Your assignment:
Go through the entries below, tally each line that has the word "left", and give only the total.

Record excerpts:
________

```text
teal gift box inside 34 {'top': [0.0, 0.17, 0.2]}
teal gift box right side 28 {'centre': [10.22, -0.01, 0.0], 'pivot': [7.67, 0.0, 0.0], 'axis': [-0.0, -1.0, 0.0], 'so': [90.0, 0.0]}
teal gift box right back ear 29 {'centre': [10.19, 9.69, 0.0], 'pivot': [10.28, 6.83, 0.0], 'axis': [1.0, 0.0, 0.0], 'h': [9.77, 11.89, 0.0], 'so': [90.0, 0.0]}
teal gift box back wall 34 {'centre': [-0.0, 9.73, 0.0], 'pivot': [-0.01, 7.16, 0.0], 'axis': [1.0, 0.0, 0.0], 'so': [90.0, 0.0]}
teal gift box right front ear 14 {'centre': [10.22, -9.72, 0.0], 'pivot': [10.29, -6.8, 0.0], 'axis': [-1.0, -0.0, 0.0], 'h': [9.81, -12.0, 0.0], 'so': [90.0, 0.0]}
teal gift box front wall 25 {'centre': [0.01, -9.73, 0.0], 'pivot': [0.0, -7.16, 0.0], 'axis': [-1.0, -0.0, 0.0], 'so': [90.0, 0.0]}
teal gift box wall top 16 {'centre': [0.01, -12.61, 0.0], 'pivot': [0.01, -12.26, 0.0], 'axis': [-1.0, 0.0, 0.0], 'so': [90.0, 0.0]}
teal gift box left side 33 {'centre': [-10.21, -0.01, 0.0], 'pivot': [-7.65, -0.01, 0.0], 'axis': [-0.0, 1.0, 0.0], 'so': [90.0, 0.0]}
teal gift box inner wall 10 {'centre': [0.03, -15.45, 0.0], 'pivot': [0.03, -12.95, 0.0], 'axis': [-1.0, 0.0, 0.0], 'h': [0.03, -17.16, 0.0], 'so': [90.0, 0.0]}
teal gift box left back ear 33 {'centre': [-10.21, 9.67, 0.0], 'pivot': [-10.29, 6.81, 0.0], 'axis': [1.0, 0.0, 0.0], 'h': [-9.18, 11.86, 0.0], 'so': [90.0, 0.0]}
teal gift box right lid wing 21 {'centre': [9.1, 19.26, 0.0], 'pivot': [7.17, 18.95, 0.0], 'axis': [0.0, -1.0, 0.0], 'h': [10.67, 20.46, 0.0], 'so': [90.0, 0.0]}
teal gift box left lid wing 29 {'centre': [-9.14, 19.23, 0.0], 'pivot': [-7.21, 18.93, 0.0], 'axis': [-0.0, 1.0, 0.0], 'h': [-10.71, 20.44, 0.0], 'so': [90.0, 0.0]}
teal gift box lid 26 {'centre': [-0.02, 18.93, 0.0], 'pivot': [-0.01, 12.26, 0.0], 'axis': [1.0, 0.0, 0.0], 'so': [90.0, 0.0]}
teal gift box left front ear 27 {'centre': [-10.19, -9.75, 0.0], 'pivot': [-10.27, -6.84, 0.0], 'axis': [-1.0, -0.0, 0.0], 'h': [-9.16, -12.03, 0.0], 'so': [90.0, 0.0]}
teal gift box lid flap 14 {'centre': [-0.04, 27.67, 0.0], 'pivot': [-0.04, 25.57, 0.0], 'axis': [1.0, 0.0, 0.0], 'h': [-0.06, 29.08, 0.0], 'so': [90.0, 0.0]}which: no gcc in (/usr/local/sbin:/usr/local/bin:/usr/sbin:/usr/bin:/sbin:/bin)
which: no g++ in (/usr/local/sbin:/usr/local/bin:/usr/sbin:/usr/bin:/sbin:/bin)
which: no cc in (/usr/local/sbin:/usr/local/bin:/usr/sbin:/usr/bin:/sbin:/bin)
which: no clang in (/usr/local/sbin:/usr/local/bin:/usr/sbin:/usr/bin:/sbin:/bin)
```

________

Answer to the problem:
4